The U.S. dollar is poised to experience its most significant weekly decline in 12 weeks following a lackluster jobs report released on Thursday, which tempered market expectations for an imminent interest rate hike by the Federal Reserve. This development has offered some relief to the Japanese yen, as broad dollar weakness contributed to a boost in other major currencies.
As the euro climbed to $1.1440, it reached a nearly two-week high, reflecting a 0.5% increase for the week. The British pound also gained ground, rising to $1.3352, marking a 1.1% weekly increase—the strongest performance in nearly three months. The yen, which momentarily recovered from a 40-year low of 162.84, traded at less than 161 per dollar and was last noted at 161.25. However, concerns persist regarding potential government intervention in currency markets; a sudden rise in the yen’s value had sparked such anxieties just the day before.
The dollar’s decline can be attributed to a slowdown in job growth for June and subsequent downward revisions of payroll gains for earlier months. This data caused traders to reduce their predictions of a near-term interest rate increase by the Fed, with current expectations indicating about a 45% likelihood of a hike in September, as per the CME FedWatch tool. It should be noted that U.S. Treasury markets were closed for Independence Day.
Karl Steiner, head of analysis at SEB, commented on the situation, expressing a lack of expectations for a rate increase, which aligns with the outlook of a weaker dollar. He indicated a possibility for further declines ahead. The dollar index, a measure of the currency against a basket including the euro and yen, was approximately 0.2% lower at 100.83. After a 0.5% drop on Thursday, it totaled a 0.5% decline for the week—the largest drop since early April.
Despite the yen’s recent recovery, investors remain vigilant for any intervention from Japanese authorities, particularly during this holiday-thinned trading session. Steiner highlighted the importance of keeping a lookout for such interventions, noting that historically, these actions are taken when market liquidity is lower.

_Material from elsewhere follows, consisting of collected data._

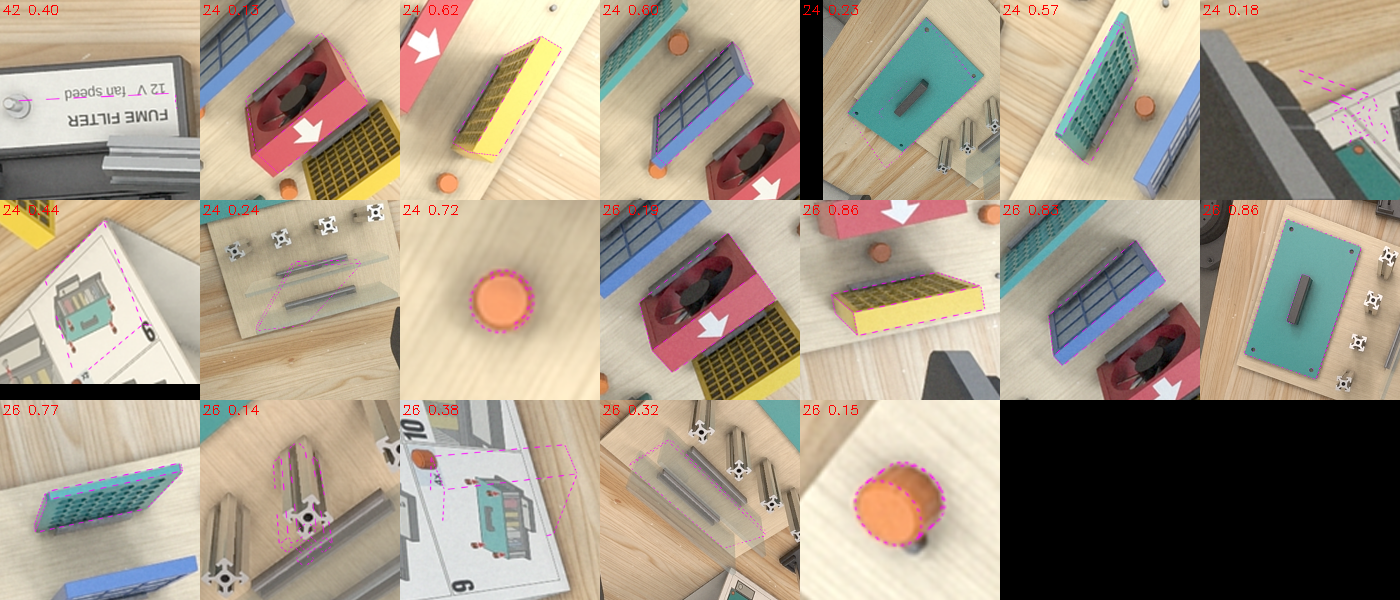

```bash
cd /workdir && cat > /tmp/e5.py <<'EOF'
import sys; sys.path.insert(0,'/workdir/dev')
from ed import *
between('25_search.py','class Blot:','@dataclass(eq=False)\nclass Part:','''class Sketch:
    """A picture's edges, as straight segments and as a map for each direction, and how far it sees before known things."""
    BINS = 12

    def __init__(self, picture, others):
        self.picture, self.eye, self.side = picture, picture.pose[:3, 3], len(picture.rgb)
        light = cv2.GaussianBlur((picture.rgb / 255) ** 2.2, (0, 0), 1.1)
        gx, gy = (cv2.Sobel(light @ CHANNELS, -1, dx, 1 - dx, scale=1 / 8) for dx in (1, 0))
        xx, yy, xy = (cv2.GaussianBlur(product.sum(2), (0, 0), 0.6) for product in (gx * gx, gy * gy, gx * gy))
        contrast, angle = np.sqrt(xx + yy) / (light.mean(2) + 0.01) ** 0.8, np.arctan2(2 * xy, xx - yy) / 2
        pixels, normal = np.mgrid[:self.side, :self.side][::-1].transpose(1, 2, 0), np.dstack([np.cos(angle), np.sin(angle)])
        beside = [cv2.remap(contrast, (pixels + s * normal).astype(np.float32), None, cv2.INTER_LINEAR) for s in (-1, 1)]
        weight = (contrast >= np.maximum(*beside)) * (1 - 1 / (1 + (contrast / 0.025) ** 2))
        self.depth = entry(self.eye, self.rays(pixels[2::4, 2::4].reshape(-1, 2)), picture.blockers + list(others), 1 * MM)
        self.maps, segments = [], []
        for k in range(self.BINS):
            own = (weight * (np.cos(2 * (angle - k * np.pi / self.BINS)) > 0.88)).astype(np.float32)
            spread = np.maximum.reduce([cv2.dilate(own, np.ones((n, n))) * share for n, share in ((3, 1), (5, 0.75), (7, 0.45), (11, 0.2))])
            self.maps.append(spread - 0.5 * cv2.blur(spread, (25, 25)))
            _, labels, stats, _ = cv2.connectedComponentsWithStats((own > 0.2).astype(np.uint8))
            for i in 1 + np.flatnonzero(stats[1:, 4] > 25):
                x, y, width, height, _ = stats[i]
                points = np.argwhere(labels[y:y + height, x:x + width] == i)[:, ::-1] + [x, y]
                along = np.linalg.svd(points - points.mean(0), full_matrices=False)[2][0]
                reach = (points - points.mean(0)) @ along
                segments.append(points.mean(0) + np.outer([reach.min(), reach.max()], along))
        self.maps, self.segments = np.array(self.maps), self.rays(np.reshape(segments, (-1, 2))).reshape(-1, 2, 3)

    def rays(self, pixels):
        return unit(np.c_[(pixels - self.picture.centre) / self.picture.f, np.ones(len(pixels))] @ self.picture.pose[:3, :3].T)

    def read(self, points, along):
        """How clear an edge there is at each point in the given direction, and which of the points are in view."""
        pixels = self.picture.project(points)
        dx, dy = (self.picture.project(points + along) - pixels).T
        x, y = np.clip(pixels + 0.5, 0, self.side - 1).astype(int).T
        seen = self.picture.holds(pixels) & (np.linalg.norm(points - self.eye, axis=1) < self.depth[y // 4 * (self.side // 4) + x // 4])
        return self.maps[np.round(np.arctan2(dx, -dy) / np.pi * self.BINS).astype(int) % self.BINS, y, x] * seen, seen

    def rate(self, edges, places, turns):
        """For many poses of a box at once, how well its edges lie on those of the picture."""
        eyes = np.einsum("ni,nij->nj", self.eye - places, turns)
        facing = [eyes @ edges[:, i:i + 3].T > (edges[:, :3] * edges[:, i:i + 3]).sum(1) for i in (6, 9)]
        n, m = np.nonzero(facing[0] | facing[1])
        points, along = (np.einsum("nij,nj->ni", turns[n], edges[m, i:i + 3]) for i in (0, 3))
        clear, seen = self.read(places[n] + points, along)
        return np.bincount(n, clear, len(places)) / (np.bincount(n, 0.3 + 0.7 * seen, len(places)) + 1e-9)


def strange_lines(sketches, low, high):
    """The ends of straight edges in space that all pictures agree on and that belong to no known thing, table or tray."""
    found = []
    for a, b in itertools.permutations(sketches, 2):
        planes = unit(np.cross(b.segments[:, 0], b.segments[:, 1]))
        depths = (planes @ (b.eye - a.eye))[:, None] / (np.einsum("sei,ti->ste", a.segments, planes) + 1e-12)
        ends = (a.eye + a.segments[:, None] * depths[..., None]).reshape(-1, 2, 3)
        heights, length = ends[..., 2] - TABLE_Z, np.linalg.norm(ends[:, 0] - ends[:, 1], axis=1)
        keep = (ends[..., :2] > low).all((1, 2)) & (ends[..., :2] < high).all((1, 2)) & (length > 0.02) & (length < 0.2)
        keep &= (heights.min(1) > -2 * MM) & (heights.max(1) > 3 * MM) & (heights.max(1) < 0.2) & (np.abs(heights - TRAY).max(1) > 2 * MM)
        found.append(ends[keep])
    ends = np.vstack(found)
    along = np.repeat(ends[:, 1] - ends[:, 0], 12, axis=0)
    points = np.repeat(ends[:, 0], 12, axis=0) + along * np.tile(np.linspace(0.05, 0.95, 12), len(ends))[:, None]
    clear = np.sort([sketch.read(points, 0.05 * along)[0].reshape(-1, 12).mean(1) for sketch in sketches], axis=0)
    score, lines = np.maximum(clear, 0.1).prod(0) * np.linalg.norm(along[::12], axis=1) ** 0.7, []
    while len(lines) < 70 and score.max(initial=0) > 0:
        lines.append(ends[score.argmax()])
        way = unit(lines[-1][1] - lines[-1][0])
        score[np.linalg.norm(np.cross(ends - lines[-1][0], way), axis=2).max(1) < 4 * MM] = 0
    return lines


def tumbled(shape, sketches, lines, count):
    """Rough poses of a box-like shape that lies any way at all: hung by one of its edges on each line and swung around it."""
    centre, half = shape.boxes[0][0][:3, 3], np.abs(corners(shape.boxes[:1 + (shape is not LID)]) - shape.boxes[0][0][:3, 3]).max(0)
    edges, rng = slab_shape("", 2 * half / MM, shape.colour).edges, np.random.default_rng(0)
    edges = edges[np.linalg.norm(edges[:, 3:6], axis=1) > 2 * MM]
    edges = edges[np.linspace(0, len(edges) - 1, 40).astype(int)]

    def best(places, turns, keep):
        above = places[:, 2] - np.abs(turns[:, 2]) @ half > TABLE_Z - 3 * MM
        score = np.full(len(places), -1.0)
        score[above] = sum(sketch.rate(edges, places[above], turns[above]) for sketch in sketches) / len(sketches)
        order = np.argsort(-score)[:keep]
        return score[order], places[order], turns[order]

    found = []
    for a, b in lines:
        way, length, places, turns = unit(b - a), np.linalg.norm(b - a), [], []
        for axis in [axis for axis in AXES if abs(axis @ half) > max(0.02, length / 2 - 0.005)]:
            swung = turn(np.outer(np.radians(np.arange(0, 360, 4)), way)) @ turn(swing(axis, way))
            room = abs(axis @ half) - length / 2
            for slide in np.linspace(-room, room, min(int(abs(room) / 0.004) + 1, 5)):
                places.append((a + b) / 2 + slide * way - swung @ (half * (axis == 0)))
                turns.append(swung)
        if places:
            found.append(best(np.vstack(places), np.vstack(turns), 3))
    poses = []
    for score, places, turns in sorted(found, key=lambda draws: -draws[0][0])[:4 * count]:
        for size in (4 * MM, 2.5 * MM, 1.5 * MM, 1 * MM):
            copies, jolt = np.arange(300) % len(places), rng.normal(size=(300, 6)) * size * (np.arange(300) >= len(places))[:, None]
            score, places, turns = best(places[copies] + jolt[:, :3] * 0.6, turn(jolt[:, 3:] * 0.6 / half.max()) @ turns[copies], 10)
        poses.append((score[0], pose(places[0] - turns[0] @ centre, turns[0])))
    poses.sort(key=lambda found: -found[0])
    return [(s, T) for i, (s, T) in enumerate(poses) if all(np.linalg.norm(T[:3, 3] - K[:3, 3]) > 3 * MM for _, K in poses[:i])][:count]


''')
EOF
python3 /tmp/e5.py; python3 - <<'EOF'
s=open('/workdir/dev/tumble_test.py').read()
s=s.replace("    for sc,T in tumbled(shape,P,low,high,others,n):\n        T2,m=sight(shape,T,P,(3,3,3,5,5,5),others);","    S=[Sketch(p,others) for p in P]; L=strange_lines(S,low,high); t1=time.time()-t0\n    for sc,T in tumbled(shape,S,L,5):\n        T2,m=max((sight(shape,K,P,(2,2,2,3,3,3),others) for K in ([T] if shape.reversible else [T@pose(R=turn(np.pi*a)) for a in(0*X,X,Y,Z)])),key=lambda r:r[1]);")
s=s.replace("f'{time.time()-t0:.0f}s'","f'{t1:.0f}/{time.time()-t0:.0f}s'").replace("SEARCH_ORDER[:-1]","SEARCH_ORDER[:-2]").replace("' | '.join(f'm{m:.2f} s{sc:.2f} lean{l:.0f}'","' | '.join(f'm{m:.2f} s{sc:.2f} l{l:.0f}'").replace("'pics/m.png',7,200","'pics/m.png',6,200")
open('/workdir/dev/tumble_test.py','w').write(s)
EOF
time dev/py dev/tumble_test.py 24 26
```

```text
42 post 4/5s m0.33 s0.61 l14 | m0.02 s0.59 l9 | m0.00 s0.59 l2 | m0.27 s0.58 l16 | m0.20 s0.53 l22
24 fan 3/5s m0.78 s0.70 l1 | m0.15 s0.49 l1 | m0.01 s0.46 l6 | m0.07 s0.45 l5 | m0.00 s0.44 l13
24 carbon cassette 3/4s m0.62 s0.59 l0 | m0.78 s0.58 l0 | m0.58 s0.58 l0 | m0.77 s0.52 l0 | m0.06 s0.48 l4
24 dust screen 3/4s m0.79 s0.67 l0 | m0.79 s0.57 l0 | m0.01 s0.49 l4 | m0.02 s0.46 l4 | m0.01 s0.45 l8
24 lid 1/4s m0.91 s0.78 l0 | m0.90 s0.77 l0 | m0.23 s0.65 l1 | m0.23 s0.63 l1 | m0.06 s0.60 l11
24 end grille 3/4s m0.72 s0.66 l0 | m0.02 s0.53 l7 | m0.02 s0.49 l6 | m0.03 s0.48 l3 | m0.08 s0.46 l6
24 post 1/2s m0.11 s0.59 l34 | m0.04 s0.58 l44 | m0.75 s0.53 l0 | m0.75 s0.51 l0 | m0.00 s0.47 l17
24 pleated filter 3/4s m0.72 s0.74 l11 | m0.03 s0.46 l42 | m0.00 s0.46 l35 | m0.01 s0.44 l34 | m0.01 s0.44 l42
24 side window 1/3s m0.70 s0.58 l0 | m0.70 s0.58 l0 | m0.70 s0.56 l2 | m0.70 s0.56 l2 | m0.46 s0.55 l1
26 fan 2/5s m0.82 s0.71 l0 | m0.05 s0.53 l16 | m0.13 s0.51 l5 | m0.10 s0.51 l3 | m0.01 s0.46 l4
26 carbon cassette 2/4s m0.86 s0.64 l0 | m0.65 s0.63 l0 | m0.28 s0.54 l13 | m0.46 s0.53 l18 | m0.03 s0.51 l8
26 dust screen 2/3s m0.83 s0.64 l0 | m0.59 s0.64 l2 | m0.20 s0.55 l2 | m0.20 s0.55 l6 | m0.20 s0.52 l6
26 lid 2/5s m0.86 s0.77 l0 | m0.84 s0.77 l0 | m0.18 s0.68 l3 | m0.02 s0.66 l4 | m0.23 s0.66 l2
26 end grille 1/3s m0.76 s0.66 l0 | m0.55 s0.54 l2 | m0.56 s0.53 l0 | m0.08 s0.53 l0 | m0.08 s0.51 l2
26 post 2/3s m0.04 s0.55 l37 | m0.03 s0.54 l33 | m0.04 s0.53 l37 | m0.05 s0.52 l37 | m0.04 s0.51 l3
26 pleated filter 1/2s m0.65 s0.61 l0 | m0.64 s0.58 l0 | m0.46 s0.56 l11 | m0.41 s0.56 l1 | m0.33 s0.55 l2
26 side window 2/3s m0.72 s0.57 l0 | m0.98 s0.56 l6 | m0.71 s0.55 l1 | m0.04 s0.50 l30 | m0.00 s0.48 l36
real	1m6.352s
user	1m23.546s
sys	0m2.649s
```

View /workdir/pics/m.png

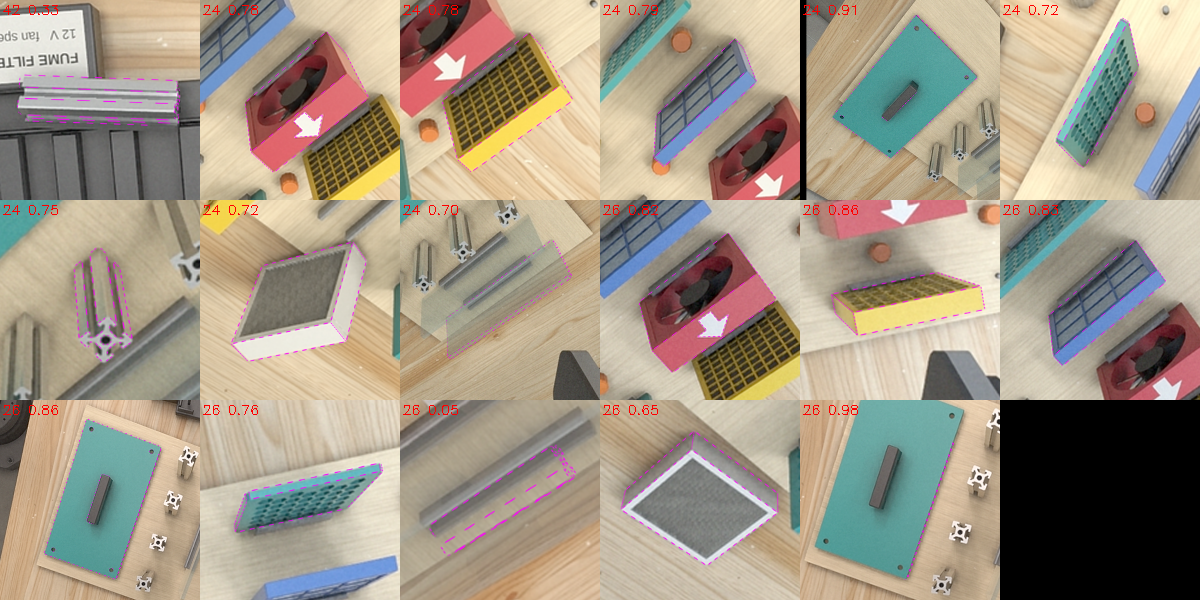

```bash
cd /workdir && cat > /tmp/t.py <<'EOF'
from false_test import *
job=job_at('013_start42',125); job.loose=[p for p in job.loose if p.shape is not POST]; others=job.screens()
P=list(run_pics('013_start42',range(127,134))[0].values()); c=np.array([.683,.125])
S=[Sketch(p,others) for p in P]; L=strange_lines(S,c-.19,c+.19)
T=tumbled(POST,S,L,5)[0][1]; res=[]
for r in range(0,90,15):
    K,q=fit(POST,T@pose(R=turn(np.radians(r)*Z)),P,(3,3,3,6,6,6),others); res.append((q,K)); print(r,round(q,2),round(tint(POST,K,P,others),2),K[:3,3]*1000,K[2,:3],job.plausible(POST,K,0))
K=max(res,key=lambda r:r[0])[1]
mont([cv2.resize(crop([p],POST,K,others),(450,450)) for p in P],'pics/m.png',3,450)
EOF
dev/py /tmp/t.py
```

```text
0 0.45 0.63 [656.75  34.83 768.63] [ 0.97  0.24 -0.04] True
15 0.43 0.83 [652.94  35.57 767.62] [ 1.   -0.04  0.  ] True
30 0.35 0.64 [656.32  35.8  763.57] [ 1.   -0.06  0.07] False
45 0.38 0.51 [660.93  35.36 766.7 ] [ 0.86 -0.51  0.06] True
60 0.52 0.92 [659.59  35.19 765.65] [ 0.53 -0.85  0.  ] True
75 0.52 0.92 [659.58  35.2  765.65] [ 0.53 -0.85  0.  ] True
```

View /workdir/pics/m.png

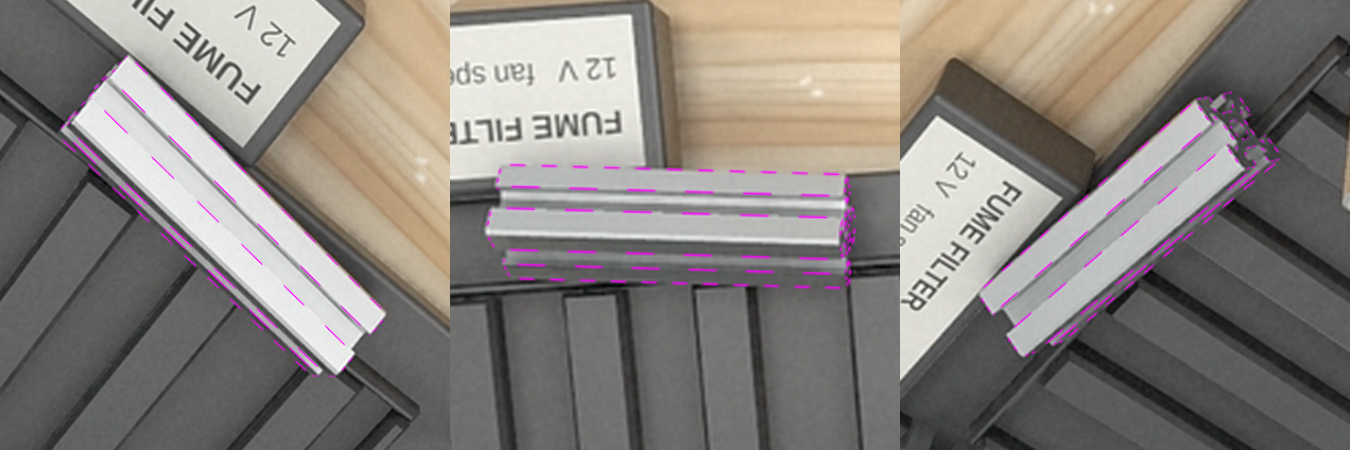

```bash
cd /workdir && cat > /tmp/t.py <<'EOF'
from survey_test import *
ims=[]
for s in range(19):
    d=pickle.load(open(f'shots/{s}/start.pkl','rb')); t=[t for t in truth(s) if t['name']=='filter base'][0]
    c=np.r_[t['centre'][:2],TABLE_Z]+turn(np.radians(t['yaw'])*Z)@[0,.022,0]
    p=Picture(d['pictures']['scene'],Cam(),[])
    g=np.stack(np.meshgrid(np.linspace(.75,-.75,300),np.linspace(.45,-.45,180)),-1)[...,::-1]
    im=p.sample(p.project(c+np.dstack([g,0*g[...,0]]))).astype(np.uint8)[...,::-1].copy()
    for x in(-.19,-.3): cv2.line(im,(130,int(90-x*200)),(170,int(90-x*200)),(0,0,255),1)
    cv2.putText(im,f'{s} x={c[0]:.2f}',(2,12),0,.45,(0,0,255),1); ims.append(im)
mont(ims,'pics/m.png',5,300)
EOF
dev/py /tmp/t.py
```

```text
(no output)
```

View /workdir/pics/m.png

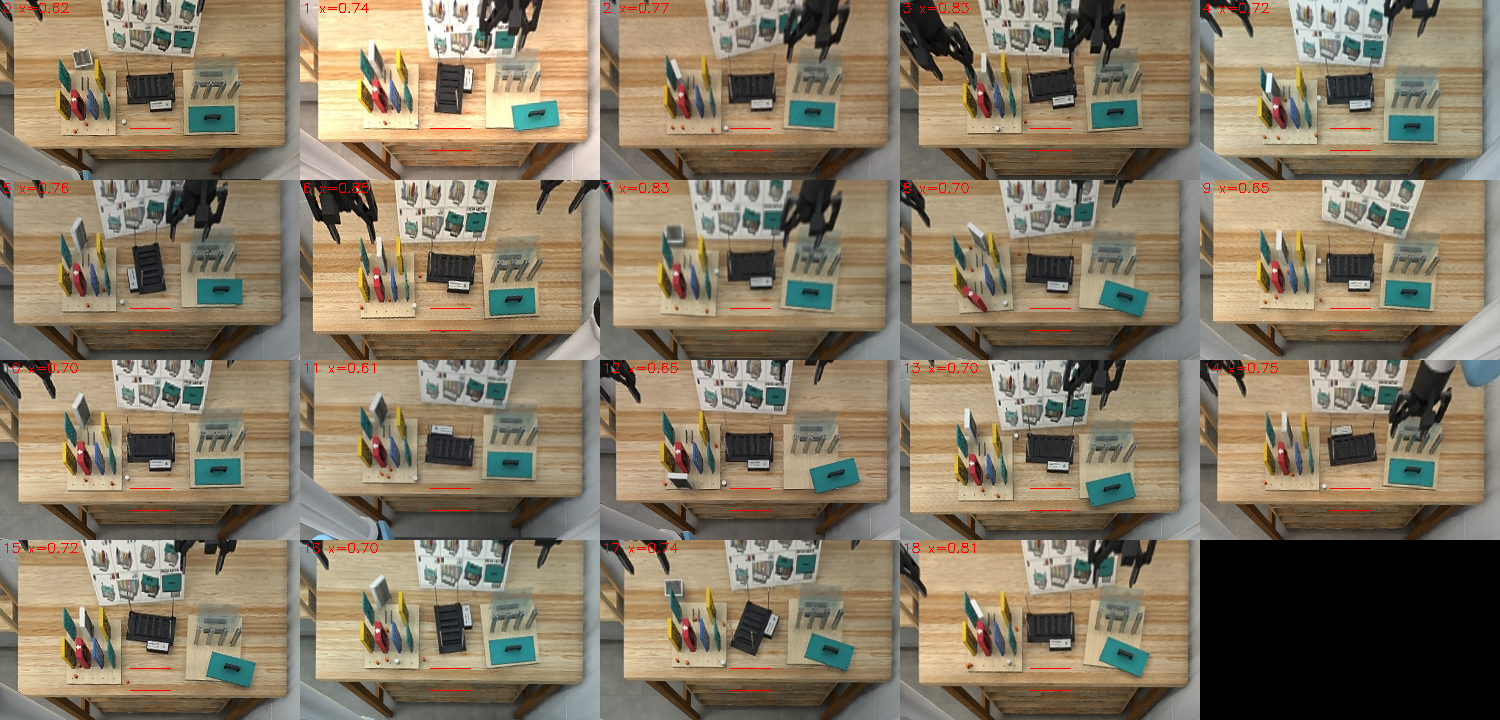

Japan’s Finance Minister Satsuki Katayama issued a statement indicating that the Tokyo government is in regular communication with Washington regarding foreign exchange issues and is prepared to take action to support the yen if necessary. Meanwhile, Chief Cabinet Secretary Minoru Kihara conveyed that officials are closely monitoring market movements with a heightened sense of urgency.
Market participants are wary that Japanese officials might be shifting away from their traditional communication strategies and instead adopting a more direct approach to counter speculation and increase the costs of betting against the yen. Analyst Tony Sycamore remarked on the significance of recent dollar-yen peaks, suggesting that their longevity will be contingent upon forthcoming economic data and developments in the Japanese bond market.